Existe algo particularmente curioso no ato de transformar algo benigno e saudável no mais inquietante indutor de pesadelos. Em “Smile”, a estreia em longas-metragens do realizador e argumentista norte-americano Parker Finn, encontramos um exemplo notório disso mesmo. Uma narrativa que utiliza o conceito do sorriso distorcido como premissa dos seus horrores enquanto trabalha matérias de foro mental. Arranjo que comprova com eficiência o facto de o sorriso ser capaz de cobrir emoções diametralmente opostas à felicidade.
À mercê destas convulsões está a Dr.ª Rose Cotter (Sosie Bacon), uma psicóloga clínica de Nova Jersey, nos Estados Unidos, que num prólogo repleto de tensão confronta Laura Weaver (Caitlin Stasey), uma paciente recém-chegada ao hospital. Rose demora o seu tempo a acalmá-la. Quando finalmente consegue estabelecer diálogo, Laura conta-lhe que vê uma entidade a sorrir para ela. “Mas não é um sorriso amigável, é o pior sorriso que alguma vez vi“, refere a própria em sobressalto.
A cena escala quando Laura, em pânico, exclama que o espectro está presente na sala. Rose perde o controlo da situação e corre até um telefone de emergência para pedir ajuda. Mas era tarde de mais. Num ato fatídico, Laura comete suicídio, rasgando a garganta com um pedaço de porcelana, à medida que a encara com o mais intenso dos sorrisos.

Naturalmente, segue-se a gestão do stress pós-traumático, que surge com adereços paranormais. Horas depois do episódio, Rose começa a experienciar eventos terríveis, para os quais não tem explicação. Aos poucos, a sua mente começa a deturpar, e com ela, o próprio filme. A saber: certas sequências começam a ser fruto da sua imaginação; alguns planos gerais manifestam-se do avesso (o céu está na base da tela, ao passo que as árvores encontram-se no topo); e certas pessoas esboçam-lhe o mesmo sorriso arrepiante que Laura tinha quando pôs termo à vida.
A sua paranoia acaba por refletir-se negativamente sobre quem mais gosta, espantando as pessoas que não estão preparadas para lidar com a imprevisibilidade e incoerência dos seus comportamentos. Neste tópico, “Smile” sublinha o isolamento progressivo de quem sofre de problemas mentais. Aspeto enfatizado pela interpretação conturbada de Sosie Bacon, que por via de maneirismos agitados e do mais empático dos desesperos, consegue figurar um templo de suplícios.

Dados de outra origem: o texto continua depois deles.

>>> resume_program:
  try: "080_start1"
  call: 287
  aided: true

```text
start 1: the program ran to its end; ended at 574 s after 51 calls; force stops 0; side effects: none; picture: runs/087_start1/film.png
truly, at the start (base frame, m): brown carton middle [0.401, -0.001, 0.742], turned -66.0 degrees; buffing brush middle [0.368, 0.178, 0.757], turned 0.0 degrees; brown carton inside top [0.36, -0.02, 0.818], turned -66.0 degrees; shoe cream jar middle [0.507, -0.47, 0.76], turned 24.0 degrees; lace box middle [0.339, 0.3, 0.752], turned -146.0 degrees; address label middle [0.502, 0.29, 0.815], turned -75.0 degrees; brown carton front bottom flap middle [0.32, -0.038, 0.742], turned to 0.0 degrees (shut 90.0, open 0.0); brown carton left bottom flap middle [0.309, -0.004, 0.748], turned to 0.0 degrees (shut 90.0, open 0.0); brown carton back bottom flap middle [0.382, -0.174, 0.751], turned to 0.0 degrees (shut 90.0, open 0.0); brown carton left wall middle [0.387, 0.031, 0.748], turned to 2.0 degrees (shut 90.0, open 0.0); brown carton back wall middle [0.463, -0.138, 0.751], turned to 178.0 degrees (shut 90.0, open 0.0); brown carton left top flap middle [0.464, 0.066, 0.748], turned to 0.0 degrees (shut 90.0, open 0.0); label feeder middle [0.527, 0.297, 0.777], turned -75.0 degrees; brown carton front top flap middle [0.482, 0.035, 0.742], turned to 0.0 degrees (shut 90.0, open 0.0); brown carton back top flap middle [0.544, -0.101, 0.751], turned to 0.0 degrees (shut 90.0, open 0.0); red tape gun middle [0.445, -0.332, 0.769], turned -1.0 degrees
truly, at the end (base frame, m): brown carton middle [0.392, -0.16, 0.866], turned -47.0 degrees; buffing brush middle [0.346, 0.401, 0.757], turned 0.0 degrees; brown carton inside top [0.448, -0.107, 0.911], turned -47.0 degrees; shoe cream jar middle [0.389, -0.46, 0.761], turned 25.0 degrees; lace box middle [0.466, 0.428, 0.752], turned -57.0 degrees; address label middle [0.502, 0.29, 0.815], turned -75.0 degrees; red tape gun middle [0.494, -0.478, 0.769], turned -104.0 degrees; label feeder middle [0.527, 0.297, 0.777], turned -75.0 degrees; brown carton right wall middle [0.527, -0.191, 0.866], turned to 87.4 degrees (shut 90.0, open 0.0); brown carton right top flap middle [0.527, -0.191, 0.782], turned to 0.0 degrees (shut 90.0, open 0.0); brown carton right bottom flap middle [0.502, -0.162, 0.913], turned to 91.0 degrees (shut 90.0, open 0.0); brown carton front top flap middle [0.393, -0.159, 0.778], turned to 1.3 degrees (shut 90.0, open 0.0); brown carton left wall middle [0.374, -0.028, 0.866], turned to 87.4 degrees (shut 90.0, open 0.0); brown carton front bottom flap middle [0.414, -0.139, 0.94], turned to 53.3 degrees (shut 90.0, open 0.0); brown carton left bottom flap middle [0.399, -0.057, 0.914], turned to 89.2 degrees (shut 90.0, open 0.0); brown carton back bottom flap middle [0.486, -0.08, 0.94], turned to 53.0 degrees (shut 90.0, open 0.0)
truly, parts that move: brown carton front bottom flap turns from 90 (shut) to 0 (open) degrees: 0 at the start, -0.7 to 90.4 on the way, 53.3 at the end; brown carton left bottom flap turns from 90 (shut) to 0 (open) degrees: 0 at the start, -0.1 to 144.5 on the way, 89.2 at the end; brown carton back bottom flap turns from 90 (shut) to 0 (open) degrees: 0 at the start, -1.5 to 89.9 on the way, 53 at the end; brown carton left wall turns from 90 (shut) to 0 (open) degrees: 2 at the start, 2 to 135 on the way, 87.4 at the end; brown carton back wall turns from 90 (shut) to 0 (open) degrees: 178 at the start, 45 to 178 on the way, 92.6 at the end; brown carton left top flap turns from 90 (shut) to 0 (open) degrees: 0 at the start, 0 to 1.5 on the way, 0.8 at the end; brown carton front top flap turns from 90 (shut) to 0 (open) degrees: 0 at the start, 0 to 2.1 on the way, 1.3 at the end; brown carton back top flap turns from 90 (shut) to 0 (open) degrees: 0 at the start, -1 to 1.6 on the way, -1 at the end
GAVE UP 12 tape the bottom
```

De certo modo, a forma sofisticada como Finn elabora os jumpscares também me fez atravessar o cabo dos tormentos. Na sua maioria, são imaginativos na elaboração e virtuosos na execução, para não falar da ótima cadência com que são apresentados – pelo menos ao longo do segundo ato. Se existe aspeto mais impressionante, é sem dúvida a composição musical do canadiano Cristobal Tapia de Veer, uma infusão de instrumentos de cordas com sintetizadores distorcidos e sons ambiente que criam um verdadeiro clima de ansiedade durante grande parte da sessão.

A trabalhar com um modelo narrativo herdado do marcante “Vai Seguir-te” (2014), que retrata uma maldição sexualmente transmitida, o desenlace da história não deixa, em última instância, de deixar um certo amargo de boca. Isto porque “Smile” acaba por revelar cinismo na forma como encara a possibilidade de recuperação da doença psicológica, mesmo quando a protagonista enfrenta os seus traumas (presentes e passados).
Além do mais, chega a castigar quem apoiou Rose apesar da sua frágil condição. Pode argumentar-se que esta cedência é reflexo das recaídas próprias dos transtornos mentais. Porém, num mercado – e género – tão sedento por sequelas, não consigo deixar de ignorar que essa pode muito bem ter sido a principal motivação deste frustrante desfecho.
Um passo em falso de um filme de terror sobretudo sólido, que oferece atuações empenhadas por parte de um elenco relativamente desconhecido e uma série de sustos convincentes. Consegue inclusive impregnar na memória um plano deliciosamente macabro de horror corporal, que prefiro não detalhar. O certo é que me assaltou com um misto de admiração e pavor. E é neste estado de graça que se começa bem outubro, ou, incidentemente, qualquer outro mês do ano.